Tuesday, February 10, 2009

Socializing Feral Cats

In the last couple of weeks I have seen Stranger, Pickle and Snuggle almost every day. I have not seen Jehzara, Boy George, or Joe since we trapped and released them. They may be reluctant to show their faces - or they may have moved on.

We are still feeding 4 cups a day around 2:00 PM. Unfortuantely, if the cats are not there, the crows attempt to eat the dry food. They fly away as soon as they sense movement in the backyard, but we can't be monitering the food all the time, so it is inevitable that they will consume some of it. Thankfully, the cats have started to appear earlier, so the birds don't get as much as they were before.
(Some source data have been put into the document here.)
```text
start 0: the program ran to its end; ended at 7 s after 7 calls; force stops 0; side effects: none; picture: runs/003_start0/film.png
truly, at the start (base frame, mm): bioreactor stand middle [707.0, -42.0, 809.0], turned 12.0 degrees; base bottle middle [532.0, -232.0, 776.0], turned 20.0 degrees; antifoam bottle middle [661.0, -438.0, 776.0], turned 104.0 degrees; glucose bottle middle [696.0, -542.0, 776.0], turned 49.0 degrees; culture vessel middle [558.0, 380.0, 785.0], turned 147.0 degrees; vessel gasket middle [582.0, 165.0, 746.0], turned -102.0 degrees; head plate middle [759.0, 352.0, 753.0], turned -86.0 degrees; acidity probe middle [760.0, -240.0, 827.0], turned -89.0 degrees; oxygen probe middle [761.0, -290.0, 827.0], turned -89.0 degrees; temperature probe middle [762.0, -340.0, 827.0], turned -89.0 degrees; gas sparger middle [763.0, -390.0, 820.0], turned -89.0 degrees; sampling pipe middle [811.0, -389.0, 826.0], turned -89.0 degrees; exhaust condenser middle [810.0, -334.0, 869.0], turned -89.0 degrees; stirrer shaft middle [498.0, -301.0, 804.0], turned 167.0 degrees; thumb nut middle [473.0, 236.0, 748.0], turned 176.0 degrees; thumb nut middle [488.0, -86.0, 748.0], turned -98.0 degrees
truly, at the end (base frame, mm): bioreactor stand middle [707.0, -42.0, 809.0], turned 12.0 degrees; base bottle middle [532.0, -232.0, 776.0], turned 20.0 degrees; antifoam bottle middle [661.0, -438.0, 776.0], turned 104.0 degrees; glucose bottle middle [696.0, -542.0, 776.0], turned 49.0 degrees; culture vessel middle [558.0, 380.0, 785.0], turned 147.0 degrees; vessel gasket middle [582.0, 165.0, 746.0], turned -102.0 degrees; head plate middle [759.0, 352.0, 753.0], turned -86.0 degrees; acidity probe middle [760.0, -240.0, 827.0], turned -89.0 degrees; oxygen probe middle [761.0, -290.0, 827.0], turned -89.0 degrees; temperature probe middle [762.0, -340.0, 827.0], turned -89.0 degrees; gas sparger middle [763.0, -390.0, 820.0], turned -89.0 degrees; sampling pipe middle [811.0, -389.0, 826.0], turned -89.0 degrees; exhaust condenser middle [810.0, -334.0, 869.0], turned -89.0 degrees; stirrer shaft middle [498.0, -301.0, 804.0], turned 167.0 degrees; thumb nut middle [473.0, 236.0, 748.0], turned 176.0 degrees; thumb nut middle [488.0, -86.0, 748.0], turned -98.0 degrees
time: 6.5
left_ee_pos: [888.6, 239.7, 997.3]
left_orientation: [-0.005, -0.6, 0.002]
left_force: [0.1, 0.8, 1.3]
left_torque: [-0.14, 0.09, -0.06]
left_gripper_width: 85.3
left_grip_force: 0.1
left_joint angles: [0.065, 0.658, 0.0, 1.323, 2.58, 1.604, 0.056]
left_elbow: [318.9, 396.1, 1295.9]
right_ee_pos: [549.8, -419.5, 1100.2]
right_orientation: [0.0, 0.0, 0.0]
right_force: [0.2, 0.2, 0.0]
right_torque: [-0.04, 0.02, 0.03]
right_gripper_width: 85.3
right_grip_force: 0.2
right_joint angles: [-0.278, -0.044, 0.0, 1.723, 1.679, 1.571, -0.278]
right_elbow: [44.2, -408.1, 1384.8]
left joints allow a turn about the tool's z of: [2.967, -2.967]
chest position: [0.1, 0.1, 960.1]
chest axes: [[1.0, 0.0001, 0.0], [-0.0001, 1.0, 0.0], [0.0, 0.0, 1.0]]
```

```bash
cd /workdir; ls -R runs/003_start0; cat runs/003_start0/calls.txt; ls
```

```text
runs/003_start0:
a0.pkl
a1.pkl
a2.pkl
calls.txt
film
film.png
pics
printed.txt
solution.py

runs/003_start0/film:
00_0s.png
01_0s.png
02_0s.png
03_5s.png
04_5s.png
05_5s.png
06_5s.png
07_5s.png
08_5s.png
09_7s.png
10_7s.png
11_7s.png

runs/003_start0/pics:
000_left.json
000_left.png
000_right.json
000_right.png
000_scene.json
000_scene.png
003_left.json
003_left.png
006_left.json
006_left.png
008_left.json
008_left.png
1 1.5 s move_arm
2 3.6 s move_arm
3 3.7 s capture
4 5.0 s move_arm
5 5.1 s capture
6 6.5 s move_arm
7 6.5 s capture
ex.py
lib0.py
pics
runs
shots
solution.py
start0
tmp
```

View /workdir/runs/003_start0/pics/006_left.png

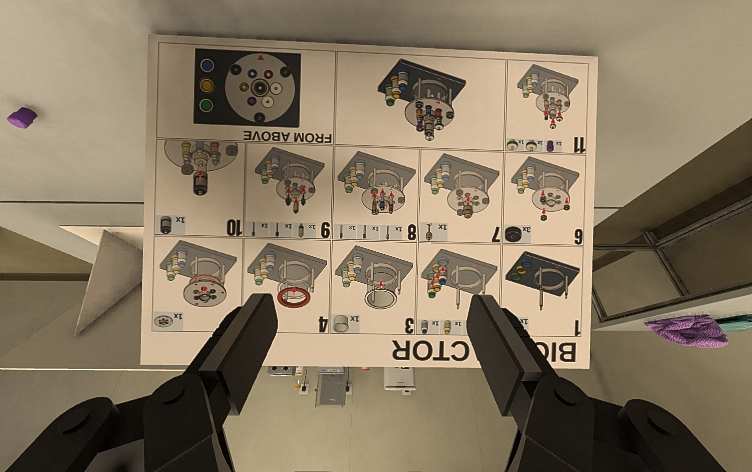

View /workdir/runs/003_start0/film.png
I was feeding the cats at 3:00 PM, but am trying to slowly move the feeding back to 1:00 PM. This would be optimal for a few reasons: first, my shifts either start at one or end at one; second, when we trap, it is better to catch the cats as early as possible; and third, darkness falls early in the winter and I want to give the cats as much time as possible to eat before it gets dark. This is mainly to prevent other wildlife from feeding on the dry food.

I was worried for a few days that my supervisor was intent on trapping and re-homing the cats. I tried to explain to her why I thought that this wouldn't be a good idea, but I'm not sure she understood. Fortunately, we haven't talked about the subject again, so I hope she came to the conclusion that they are better off out there. If not, I will definitely attempt to inform her of the negative aspects of such an effort again.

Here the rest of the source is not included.